Recessions Can Create Significant Economic Challenges for Nonprofits

David Heinen, Vice President for Public Policy and Advocacy

With staggering inflation and recent declines in the stock market, nonprofit leaders are bracing for the possibility of a recession. Based on recent history, a recession could mean a prolonged period of hardship for nonprofits. During both the major recession from 2007 through 2009 and the brief economic downturn at the start of the COVID-19 pandemic in 2020, recovery came much more slowly for nonprofits than for the economy as a whole.

Nonprofits’ Business Model

To understand the way an economic recession affect nonprofits, it is helpful to know a bit about nonprofits’ business model. At the most basic level, nonprofit operate on a business model with three key principles:

  1. Nonprofits provide programs and services to meet areas of need within their communities, not for the purpose of making a profit. This means that nonprofits typically offer services below cost – and often for free – and that they provide more services, at a greater financial loss, when needs increase.
  2. Nonprofits operate with an expectation of a balanced budget and make careful plans each year to generate enough revenue to pay for the amount of services they expect to need to provide.Nonprofits’ main sources of operating revenue include a combination of fees for services (e.g., child care fees, health insurance payments, and tickets to arts performances and exhibitions), government grants and contracts, individual and corporate contributions, and foundation grants. For most nonprofits, contributions from government, foundations, and individual and business donors are essential to making up the difference between the cost of providing services and the income derived from fees for service.
  3. No one “owns” a nonprofit, but rather they are required by federal law to reinvest any excess income back into their missions. Ideally, nonprofits have some years with a bit of extra revenue so they can build up financial reserves as a “rainy day fund” that can cover several months of operations in years when revenues are down or demand for services is higher than expected.

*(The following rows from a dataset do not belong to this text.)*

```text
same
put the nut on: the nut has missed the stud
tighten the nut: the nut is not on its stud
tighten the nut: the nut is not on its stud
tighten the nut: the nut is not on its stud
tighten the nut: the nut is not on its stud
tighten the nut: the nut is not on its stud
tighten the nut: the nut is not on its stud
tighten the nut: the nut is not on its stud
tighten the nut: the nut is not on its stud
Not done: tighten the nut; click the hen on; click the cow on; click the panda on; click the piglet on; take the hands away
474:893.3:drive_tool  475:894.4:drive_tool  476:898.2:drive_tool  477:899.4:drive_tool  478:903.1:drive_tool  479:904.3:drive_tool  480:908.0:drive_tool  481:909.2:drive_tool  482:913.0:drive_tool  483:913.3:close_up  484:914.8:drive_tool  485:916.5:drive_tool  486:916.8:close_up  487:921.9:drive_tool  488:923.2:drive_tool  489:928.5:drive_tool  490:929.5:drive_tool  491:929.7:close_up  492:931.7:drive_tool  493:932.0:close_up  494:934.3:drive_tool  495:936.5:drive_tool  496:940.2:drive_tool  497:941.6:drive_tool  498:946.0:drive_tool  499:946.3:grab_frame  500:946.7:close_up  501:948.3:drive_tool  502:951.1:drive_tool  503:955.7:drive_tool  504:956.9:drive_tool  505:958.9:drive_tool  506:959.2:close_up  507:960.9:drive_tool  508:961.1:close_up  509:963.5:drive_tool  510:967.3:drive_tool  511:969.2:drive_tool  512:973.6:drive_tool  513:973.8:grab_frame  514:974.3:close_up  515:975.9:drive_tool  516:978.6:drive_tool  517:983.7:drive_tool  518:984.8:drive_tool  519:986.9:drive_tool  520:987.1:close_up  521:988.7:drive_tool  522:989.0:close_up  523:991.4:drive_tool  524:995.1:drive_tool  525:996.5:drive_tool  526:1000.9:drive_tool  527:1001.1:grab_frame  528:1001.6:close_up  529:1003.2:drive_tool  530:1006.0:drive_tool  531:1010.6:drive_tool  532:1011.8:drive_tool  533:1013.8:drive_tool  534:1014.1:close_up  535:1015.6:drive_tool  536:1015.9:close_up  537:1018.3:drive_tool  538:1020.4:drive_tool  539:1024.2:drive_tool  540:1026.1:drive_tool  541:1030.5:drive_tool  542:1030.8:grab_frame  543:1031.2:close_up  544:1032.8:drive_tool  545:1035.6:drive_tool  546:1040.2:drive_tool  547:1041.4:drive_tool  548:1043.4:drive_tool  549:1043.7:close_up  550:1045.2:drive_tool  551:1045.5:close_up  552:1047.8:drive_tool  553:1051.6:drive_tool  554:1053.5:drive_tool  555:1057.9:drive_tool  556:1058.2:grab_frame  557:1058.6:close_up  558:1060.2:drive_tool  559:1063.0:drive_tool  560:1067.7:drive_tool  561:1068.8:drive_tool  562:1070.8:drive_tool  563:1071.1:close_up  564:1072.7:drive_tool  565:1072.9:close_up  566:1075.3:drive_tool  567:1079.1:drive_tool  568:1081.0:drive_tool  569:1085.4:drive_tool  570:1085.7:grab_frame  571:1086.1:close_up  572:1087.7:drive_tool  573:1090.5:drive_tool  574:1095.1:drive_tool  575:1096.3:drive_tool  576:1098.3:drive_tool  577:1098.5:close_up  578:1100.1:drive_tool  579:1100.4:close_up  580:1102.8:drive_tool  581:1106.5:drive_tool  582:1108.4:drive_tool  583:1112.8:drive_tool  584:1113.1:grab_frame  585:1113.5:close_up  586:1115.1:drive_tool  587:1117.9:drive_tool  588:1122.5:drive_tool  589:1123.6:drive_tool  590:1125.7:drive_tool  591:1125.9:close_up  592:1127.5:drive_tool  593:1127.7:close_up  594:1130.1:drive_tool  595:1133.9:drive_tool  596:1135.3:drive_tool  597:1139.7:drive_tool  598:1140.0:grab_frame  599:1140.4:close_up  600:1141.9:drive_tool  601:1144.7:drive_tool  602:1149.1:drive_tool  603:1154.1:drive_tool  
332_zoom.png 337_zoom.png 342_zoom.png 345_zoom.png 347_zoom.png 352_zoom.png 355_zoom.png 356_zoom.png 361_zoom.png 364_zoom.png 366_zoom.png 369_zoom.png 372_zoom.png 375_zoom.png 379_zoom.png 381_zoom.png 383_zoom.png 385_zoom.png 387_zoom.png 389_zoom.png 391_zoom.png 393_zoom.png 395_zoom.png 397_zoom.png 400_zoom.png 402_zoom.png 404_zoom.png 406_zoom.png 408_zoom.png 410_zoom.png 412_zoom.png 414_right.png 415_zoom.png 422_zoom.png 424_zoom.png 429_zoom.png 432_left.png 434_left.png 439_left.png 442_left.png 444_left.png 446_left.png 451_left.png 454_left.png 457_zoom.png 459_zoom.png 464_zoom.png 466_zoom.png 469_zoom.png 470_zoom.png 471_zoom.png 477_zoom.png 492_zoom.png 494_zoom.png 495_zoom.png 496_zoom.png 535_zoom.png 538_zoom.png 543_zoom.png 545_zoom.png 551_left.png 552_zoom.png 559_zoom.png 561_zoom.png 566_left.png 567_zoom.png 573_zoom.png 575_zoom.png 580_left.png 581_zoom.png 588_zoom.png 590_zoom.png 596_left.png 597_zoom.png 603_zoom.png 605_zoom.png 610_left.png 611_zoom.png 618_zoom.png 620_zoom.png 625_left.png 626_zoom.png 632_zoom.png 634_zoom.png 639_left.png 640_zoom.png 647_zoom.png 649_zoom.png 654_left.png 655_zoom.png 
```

Impact of Recessions on Nonprofits

Economic recessions often include a combination of inflation, high levels of unemployment, and stock market declines. Each of these factors can take a significant toll on nonprofits’ operations and finances.

Inflation creates two major challenges for nonprofits. First, more people turn to nonprofits for basic services like food, rental assistance, subsidized health care and child care, and job training when their income doesn’t keep up with sudden increases in the cost of living. Second, rising prices of gas, food, and supplies also increases nonprofits’ own operational expenses. From an economic perspective, inflation increases both the number of people that nonprofits must serve and the cost of providing services without creating any new revenue opportunities for nonprofits. 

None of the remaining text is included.